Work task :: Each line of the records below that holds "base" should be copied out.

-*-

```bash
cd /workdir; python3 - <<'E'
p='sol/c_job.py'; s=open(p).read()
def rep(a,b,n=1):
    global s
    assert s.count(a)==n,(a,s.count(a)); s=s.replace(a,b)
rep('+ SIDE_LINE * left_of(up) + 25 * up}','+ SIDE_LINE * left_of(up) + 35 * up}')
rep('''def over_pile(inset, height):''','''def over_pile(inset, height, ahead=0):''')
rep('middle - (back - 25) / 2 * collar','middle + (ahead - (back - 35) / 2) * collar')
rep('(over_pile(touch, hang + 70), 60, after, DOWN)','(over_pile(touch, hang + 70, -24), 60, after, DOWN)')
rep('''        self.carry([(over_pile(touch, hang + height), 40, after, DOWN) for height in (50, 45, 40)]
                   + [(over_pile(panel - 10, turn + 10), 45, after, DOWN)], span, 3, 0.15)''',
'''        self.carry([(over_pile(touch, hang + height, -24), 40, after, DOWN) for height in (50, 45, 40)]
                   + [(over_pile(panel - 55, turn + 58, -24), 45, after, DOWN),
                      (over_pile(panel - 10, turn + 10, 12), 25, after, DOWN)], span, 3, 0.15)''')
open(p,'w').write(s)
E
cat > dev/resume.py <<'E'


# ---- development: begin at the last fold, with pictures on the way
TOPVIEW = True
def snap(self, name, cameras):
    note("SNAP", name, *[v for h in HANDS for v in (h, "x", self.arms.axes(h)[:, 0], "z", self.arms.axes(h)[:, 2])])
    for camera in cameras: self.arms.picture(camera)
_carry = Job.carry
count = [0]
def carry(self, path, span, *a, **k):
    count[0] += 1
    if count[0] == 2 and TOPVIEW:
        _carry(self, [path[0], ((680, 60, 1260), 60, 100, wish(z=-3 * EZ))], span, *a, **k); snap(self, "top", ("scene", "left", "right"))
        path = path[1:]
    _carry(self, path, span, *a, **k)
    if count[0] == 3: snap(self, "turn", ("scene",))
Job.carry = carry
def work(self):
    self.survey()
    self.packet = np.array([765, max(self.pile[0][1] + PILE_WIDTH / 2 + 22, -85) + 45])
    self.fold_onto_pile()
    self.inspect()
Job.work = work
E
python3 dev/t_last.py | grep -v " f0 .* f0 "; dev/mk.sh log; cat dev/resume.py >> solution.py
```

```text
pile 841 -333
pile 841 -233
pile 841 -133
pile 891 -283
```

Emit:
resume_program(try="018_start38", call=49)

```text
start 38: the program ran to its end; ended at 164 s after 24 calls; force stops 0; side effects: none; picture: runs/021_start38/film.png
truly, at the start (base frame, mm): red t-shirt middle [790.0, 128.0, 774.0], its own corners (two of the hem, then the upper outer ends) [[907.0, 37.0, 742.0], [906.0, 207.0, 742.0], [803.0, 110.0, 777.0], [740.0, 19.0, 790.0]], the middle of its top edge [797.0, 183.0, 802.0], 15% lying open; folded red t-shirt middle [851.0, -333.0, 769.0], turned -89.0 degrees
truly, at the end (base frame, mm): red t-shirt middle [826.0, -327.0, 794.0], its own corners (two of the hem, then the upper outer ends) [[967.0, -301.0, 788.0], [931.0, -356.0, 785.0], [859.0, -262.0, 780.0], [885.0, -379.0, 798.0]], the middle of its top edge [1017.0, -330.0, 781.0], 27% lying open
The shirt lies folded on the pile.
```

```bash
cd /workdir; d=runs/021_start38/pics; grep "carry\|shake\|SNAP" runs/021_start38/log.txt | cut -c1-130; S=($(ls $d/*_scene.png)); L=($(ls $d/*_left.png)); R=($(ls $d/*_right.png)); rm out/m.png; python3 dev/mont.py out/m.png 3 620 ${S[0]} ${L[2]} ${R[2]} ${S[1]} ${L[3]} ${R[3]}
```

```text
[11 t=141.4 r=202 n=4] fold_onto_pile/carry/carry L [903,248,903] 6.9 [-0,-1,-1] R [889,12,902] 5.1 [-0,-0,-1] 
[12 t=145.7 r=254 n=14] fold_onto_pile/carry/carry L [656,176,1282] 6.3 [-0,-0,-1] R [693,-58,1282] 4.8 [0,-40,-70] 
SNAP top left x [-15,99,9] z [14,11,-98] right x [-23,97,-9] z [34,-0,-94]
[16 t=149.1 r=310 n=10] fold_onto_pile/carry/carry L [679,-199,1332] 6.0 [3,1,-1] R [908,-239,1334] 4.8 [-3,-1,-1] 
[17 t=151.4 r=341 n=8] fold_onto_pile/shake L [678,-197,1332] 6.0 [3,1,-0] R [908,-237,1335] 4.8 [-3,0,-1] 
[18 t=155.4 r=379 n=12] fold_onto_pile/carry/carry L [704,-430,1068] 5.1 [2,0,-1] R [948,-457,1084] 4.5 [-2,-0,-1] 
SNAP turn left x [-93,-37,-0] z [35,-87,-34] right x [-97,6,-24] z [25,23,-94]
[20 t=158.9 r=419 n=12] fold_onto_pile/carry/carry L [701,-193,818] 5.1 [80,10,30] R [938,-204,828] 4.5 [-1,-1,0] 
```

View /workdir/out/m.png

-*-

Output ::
truly, at the start (base frame, mm): red t-shirt middle [790.0, 128.0, 774.0], its own corners (two of the hem, then the upper outer ends) [[907.0, 37.0, 742.0], [906.0, 207.0, 742.0], [803.0, 110.0, 777.0], [740.0, 19.0, 790.0]], the middle of its top edge [797.0, 183.0, 802.0], 15% lying open; folded red t-shirt middle [851.0, -333.0, 769.0], turned -89.0 degrees
truly, at the end (base frame, mm): red t-shirt middle [826.0, -327.0, 794.0], its own corners (two of the hem, then the upper outer ends) [[967.0, -301.0, 788.0], [931.0, -356.0, 785.0], [859.0, -262.0, 780.0], [885.0, -379.0, 798.0]], the middle of its top edge [1017.0, -330.0, 781.0], 27% lying open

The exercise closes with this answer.